By Dominique Patton
BEIJING (Reuters) – A surge in African swine fever infections in China is set to reduce hog output later this year, farm managers and analysts said this week, pushing up prices in the world’s top pork consumer as demand recovers.
The incurable disease has plagued China for years, with an initial wave during 2018 and 2019 killing millions of pigs and leading to a dramatic decline in meat output that roiled global markets.
Chinese farms have significantly improved hygiene and procedures since then to reduce the impact of the virus, but it still circulates constantly, often spiking in winter.
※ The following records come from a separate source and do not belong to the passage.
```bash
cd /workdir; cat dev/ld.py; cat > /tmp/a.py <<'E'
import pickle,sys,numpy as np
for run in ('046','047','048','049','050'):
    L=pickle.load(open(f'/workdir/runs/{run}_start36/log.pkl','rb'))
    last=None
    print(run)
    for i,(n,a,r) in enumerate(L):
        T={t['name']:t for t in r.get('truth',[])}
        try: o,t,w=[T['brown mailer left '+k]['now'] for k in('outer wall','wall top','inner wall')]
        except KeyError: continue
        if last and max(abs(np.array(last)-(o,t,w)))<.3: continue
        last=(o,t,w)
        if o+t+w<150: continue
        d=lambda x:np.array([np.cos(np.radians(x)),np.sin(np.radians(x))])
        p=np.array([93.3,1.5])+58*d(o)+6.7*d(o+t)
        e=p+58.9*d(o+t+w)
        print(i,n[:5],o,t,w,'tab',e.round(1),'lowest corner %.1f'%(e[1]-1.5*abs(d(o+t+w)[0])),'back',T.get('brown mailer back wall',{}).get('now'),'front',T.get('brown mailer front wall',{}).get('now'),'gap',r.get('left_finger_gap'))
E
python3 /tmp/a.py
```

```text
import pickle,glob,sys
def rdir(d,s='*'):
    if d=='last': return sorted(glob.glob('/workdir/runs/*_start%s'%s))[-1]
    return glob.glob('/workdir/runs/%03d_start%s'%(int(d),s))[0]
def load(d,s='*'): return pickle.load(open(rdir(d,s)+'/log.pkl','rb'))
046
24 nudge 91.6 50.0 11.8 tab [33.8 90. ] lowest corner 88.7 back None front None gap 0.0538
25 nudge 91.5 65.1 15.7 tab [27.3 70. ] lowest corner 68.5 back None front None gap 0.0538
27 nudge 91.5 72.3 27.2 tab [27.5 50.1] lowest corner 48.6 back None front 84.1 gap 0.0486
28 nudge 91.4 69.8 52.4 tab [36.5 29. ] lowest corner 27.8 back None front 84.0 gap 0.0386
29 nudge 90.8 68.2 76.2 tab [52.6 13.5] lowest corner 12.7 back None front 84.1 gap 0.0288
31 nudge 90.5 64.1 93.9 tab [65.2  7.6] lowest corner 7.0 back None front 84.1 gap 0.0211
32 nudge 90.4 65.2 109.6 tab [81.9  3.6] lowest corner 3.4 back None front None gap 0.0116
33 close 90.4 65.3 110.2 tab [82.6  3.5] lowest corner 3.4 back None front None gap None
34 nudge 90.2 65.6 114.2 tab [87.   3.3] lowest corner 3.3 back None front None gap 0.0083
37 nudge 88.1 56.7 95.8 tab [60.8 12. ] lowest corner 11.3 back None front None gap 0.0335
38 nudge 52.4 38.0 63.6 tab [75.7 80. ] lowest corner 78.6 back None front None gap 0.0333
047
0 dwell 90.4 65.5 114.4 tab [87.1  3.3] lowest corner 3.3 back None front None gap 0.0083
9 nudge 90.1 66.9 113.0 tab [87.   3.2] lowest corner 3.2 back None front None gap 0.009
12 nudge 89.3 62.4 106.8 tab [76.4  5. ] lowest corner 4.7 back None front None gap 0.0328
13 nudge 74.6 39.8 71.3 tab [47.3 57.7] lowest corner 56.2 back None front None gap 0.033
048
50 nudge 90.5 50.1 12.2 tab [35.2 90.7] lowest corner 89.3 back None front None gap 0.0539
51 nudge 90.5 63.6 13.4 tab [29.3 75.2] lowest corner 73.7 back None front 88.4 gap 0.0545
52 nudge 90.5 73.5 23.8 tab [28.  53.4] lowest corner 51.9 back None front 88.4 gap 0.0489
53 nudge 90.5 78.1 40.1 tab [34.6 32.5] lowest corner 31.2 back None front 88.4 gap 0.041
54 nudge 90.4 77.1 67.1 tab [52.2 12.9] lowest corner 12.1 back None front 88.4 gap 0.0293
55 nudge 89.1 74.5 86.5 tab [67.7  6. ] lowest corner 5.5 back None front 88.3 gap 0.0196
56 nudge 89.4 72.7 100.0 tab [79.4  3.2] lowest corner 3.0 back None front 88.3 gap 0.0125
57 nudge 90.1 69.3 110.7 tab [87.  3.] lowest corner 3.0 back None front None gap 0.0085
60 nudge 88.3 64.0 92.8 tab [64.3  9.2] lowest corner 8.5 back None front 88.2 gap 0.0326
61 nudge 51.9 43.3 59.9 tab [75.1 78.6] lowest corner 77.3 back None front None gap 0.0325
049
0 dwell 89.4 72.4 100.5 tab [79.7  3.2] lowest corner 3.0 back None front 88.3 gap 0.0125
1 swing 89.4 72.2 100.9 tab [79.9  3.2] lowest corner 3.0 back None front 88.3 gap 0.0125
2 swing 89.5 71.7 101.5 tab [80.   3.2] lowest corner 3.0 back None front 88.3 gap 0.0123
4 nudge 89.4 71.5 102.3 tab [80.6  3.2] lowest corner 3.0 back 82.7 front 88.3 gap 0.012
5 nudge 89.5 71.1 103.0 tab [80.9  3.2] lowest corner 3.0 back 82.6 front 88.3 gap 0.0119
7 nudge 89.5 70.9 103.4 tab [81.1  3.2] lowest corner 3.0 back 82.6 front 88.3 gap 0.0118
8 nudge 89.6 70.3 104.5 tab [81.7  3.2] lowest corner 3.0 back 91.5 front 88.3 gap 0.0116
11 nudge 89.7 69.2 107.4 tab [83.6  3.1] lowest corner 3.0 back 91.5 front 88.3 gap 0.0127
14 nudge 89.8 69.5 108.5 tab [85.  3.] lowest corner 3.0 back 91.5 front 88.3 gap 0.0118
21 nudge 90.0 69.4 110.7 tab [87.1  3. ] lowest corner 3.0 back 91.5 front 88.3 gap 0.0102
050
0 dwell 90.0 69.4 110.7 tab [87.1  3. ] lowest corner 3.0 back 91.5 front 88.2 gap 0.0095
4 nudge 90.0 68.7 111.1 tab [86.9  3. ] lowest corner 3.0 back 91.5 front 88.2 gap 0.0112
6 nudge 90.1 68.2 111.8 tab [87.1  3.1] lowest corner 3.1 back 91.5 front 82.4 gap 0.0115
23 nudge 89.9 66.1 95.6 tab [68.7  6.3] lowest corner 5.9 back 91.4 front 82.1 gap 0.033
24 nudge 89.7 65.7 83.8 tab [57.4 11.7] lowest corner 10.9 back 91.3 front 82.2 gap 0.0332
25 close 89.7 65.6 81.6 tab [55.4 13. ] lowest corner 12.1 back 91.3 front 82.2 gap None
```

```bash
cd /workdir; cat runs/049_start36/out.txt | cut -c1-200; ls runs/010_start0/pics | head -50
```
Infections this year began to surge relatively late in the season, around the Lunar New Year holiday in January, when millions of people travelled after China had relaxed its COVID curbs, said three managers at pig farming companies and analysts.
“Data from swine fever virus testing companies show that the number of positive detections exploded after the new year holiday. The order of magnitude in a single month has reached the level of the whole year of 2022,” said analysts at Huachuang Securities in a report on Monday.
“We guess that the current swine fever infection area in northern production areas may be reaching 50%,” it added.
Northern provinces like Shandong and Hebei are among the top producers of hogs.
A senior manager at one of the country’s top hog producers agreed with the estimate.
“We do see quite a lot of new infections in March. We feel it hasn’t ended yet, that’s the problem,” he said, declining to be identified due to the sensitivity of disease outbreaks in China.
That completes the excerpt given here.